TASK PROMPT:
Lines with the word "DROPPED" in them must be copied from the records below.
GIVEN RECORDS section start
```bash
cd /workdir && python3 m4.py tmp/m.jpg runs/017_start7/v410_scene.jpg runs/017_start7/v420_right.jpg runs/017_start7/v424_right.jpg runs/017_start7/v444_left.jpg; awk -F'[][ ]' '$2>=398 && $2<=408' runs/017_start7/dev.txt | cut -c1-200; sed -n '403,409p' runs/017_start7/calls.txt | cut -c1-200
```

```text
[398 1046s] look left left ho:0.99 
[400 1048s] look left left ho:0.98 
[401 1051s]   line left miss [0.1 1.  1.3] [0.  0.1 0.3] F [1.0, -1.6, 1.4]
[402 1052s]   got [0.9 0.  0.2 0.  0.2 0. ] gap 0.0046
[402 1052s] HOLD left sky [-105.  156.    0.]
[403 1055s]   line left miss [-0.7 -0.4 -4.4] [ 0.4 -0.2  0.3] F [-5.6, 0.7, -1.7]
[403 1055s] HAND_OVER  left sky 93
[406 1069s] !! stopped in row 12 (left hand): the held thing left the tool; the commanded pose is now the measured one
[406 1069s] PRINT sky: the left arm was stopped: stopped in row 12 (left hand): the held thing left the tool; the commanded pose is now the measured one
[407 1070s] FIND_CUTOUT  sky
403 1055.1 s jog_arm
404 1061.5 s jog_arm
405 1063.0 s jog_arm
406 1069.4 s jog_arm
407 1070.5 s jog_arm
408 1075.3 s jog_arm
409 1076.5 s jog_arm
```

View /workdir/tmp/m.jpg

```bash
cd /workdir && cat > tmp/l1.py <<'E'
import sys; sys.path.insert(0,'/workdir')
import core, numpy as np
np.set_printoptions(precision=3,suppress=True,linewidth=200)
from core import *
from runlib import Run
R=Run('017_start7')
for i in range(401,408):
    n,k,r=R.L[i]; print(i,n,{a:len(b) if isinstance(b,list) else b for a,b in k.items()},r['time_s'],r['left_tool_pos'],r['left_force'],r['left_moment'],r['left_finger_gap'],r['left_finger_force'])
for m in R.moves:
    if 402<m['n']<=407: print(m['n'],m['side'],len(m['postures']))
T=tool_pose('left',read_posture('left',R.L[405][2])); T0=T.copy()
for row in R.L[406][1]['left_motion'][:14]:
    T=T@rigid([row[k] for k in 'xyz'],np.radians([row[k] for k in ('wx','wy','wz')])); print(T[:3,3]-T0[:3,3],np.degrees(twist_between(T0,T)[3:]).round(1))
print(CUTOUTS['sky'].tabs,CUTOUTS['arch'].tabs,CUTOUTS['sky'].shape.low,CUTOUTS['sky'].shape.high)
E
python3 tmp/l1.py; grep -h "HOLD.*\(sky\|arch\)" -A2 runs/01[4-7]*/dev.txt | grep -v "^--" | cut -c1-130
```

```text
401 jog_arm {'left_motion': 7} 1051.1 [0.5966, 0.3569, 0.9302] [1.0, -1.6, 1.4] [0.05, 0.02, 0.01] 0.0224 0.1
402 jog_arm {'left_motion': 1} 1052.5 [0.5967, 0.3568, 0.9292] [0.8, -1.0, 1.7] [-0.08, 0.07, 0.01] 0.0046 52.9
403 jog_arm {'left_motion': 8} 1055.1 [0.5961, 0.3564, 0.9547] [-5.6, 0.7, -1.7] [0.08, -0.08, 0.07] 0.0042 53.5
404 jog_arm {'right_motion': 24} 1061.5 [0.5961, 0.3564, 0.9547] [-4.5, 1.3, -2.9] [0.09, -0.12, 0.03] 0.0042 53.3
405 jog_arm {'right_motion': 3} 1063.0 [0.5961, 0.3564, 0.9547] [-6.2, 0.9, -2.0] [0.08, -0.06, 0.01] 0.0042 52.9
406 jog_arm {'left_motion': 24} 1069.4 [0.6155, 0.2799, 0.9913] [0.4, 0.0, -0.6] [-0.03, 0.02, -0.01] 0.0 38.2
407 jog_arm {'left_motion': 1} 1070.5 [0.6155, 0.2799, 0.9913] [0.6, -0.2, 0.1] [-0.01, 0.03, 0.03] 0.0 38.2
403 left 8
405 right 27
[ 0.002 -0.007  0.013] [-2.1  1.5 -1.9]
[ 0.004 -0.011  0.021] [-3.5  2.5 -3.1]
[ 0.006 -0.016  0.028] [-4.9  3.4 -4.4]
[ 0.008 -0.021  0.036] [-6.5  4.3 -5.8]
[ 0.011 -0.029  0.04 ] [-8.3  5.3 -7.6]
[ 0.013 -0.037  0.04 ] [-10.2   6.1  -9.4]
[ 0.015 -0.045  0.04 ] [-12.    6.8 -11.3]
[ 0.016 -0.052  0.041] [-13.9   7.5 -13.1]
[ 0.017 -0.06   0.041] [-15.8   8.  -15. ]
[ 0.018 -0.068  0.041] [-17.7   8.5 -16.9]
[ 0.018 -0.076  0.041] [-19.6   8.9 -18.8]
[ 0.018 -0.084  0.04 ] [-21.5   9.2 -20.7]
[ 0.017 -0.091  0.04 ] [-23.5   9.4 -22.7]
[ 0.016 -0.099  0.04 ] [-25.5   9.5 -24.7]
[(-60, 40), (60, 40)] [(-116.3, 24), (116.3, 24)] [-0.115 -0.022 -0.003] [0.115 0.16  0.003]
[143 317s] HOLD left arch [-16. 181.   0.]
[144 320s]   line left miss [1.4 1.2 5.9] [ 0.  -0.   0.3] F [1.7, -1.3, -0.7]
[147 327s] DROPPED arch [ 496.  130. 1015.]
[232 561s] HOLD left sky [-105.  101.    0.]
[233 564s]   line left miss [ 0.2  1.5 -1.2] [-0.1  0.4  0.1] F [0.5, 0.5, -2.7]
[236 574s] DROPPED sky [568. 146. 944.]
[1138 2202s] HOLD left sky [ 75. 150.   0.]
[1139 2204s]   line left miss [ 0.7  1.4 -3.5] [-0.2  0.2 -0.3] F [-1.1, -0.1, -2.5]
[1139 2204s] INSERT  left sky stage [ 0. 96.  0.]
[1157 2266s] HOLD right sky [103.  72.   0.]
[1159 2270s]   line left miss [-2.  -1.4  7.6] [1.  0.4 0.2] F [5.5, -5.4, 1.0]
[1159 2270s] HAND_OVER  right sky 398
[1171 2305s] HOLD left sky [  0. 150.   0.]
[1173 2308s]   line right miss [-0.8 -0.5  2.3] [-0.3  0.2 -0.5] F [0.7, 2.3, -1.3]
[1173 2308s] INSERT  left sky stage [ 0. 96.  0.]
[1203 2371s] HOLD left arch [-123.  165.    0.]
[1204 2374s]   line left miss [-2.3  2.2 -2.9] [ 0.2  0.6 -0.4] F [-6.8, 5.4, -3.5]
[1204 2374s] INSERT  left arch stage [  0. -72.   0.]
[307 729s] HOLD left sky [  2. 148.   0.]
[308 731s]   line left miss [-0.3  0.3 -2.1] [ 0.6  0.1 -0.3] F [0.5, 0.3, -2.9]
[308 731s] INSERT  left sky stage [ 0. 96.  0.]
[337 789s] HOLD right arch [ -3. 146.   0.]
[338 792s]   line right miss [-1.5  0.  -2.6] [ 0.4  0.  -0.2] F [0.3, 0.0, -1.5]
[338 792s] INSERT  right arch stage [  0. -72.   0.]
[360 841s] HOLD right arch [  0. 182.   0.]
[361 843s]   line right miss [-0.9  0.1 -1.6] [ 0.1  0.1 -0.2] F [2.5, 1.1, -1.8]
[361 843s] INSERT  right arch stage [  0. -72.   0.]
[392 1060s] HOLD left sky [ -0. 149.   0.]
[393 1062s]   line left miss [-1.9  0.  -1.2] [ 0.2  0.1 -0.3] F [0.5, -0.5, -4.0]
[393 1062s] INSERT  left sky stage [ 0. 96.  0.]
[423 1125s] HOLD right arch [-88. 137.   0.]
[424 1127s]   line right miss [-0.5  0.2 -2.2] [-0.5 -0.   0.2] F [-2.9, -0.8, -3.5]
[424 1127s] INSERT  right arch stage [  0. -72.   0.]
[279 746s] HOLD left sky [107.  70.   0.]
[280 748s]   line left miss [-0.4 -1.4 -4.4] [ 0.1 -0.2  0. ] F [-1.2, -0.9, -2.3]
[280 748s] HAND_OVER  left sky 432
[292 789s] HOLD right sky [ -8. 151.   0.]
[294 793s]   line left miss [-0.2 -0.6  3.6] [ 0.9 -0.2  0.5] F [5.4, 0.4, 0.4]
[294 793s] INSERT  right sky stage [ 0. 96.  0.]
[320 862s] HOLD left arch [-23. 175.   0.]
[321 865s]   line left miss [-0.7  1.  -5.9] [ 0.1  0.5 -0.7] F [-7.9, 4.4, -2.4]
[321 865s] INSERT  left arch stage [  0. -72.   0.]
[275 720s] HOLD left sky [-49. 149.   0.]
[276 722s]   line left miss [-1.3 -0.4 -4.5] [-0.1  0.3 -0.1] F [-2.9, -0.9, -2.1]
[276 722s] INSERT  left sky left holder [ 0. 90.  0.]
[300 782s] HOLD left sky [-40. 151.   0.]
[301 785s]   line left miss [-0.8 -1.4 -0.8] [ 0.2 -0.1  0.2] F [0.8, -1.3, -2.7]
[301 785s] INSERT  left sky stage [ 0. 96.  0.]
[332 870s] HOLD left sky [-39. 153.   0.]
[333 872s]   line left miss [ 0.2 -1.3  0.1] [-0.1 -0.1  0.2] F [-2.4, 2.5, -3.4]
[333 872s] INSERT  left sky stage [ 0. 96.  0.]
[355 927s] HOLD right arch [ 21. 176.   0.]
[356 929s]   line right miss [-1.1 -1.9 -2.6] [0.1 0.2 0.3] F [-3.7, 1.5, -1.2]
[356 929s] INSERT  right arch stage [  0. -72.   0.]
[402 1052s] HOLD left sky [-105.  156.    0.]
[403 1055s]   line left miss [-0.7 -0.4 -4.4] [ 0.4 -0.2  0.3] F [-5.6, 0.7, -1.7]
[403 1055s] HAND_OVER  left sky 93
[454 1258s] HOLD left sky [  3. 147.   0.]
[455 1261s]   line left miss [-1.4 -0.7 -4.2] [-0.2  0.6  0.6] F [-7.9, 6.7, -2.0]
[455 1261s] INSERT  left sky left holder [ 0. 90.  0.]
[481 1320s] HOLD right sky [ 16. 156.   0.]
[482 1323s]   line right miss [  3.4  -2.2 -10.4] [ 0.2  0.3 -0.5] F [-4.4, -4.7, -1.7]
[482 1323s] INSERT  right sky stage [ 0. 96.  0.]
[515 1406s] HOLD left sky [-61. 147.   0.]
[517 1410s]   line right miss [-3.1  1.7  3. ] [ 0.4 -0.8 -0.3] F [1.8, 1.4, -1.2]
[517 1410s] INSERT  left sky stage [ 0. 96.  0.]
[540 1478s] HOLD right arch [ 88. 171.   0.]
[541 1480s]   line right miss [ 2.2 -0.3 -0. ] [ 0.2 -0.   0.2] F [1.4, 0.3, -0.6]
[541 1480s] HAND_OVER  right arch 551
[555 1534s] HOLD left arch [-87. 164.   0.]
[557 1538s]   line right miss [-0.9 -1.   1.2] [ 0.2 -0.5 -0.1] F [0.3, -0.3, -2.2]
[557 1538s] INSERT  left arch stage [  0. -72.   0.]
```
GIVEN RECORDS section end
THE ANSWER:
[147 327s] DROPPED arch [ 496.  130. 1015.]
[236 574s] DROPPED sky [568. 146. 944.]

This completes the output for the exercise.